Solar imports down 40% in Q1 of 2019
Latest trade data suggests that India’s solar imports, on which the country’s solar energy industry is heavily reliant, has fallen by 40% in the first quarter (Q1) of 2019. According to Mercom India’s analysis of Department of Commerce data, solar modules and cells valued at approximately $650 million (~Rs45 billion) were imported by India in Q1 2019 compared to $1.1 billion (~Rs76 billion) worth of solar cells and modules imported in Q1 of 2018. While China remained the largest exporter to India, trade volume dropped by 47% year-on-year. The reason for the decline in imports is widely believed to be the 25% import tariffs introduced by the government last year in an effort to boost domestic manufacturing.
REC sales continue to slide in a worrying trend for the sector
In yet another indication that all is not well in India’s renewables sector, sales of renewable energy certificates (REC) dropped by 22%. The Indian Energy Exchange (IEX) and Power Exchange of India (PXIL), the two power bourses in the country, which are engaged in trading of RECs, reported at the end of the June trading period that REC trade volume fell to 6.98 lakh units in June as compared to 8.96 lakh in the same month a year ago. As availability of power from solar and hydro projects contracted long term with discoms increases, availability of RECs on trading platforms has reduced. This has resulted in buy bids exceeding sell bids, and an increase in the value of the certificates. This does not bode well for growth trajectory of renewables in the country and indicates an urgent need to bring more projects under the REC ambit.
WTO provides India relief in trade battle over solar exports to the US
A World Trade Organization (WTO) dispute panel has ruled in favor of India in its complaint against the United States over subsidies and rules applied by eight US states in the renewable energy sector, such as for solar and wind power. The panel found that California, Connecticut, Delaware, Massachusetts, Michigan, Minnesota, Montana, and Washington had improperly given tax or financial incentives to domestic producers of renewable energy systems, components or “inputs” made in those states, in effect discriminating against imported goods. India didn’t specify the amount of alleged damage of the practices. The two sides have up to 60 days to appeal.
Centre to introduce solar scheme for farmers
The Indian government is in the process of operationalising a scheme to enable the sale of solar power generated on farms to the government.

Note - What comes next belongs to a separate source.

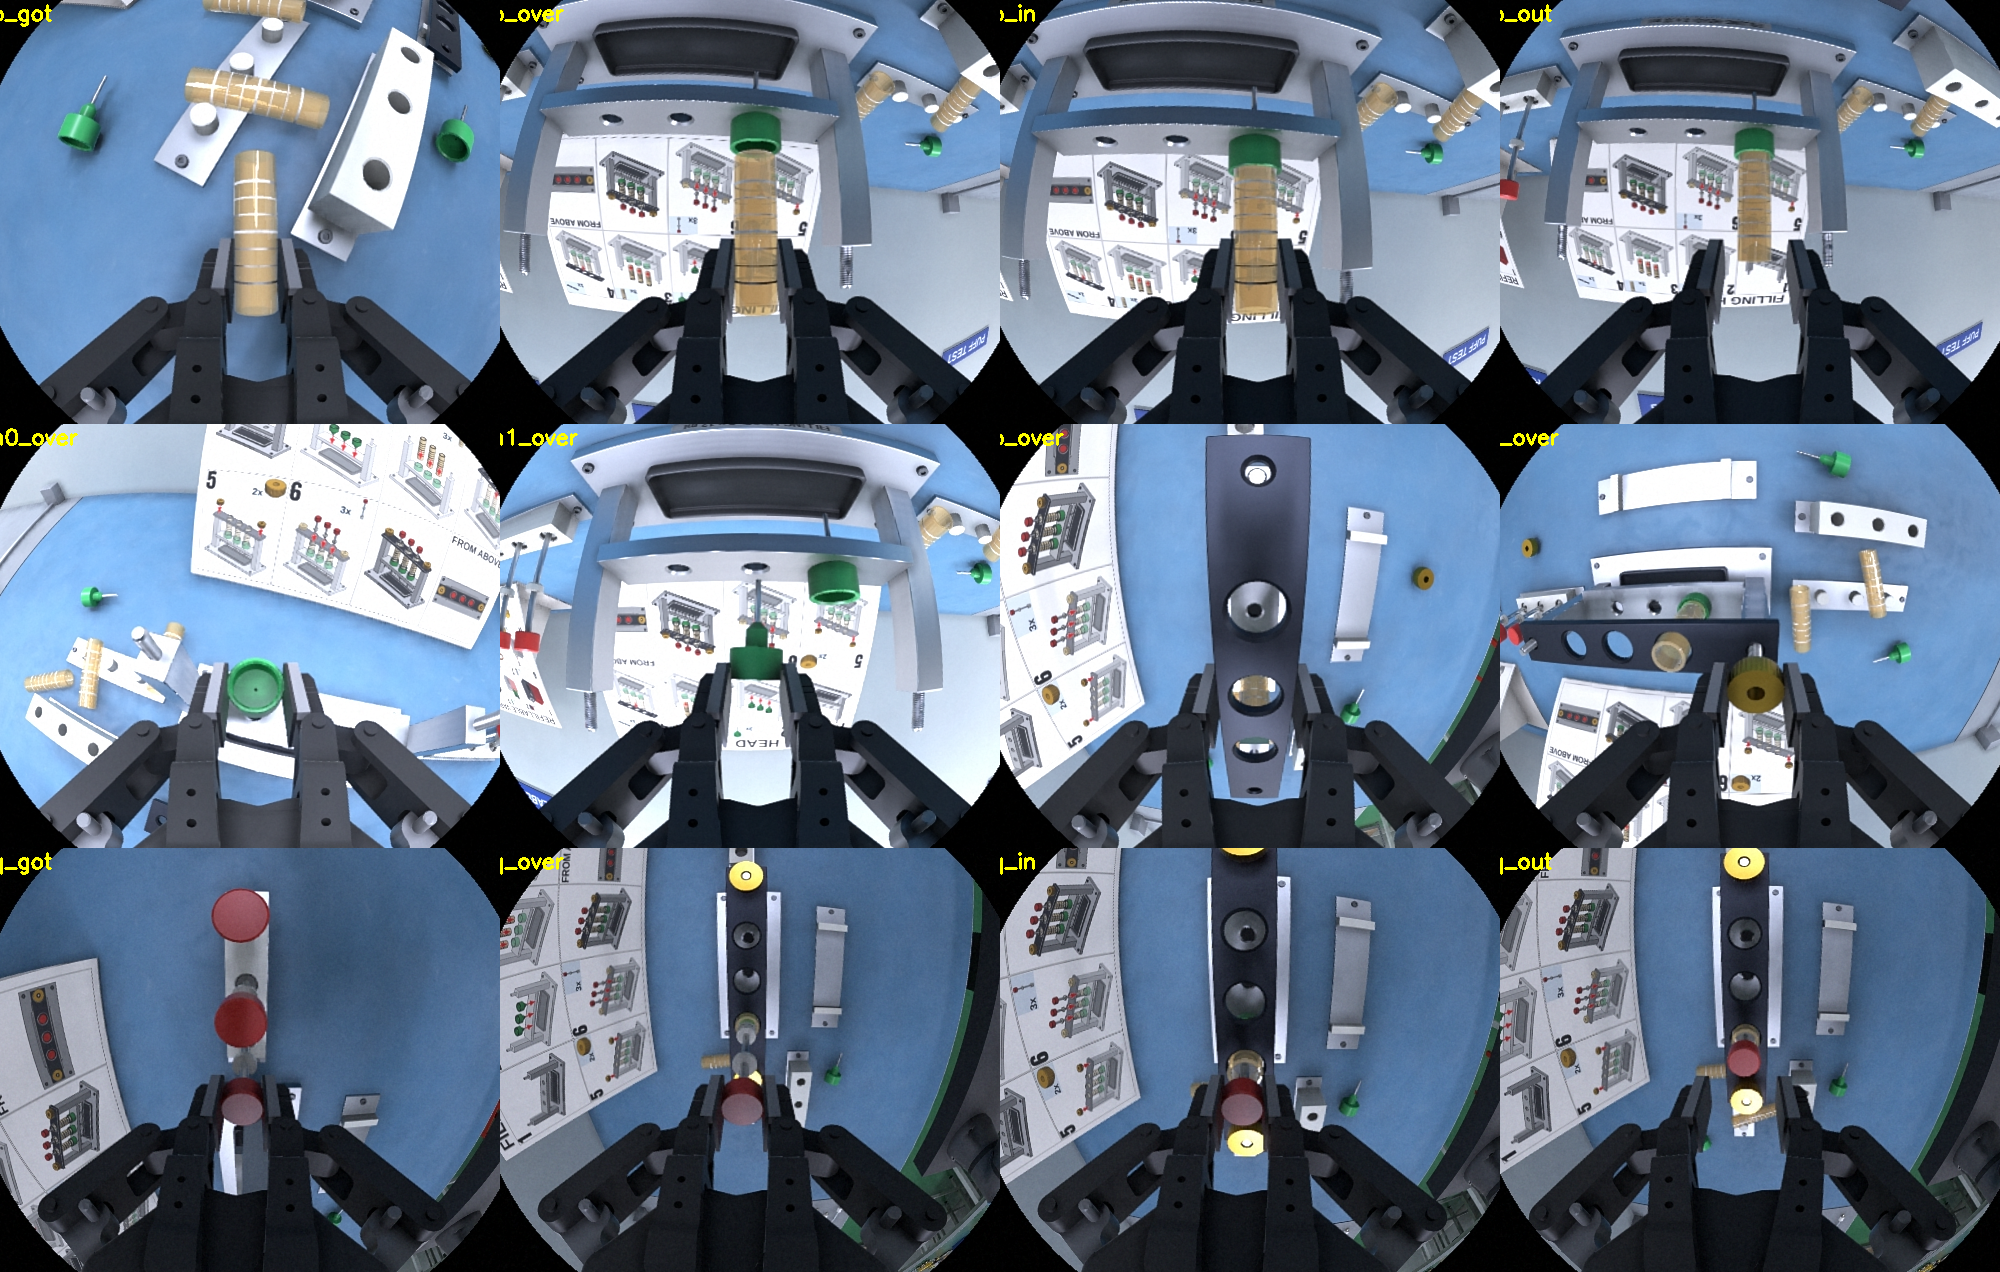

Power minister RK Singh informed the Lok Sabha on July 4 that farmers would now be able to use their land to install solar panels, power generated from which would be bought by the government at 30-35 paise per unit. According to the minister, this would ensure an annual income of up to Rs1 lakh, as part of the Prime Minister’s target of doubling farmer income by 2022.
Delhi police to go solar across the capital
In a bid to transition to clean energy and cut down on electricity bills, the Delhi police on July 3 announced that it would install rooftop solar energy systems in over 200 of its buildings across the city. The installation will be taken up as a part of an MOU between the Solar Energy Corporation of India (SECI) and the Delhi police. With this project, it is estimated that Rooftop Solar Systems of total capacity of about 3-4 MW will be implemented across various Delhi police buildings.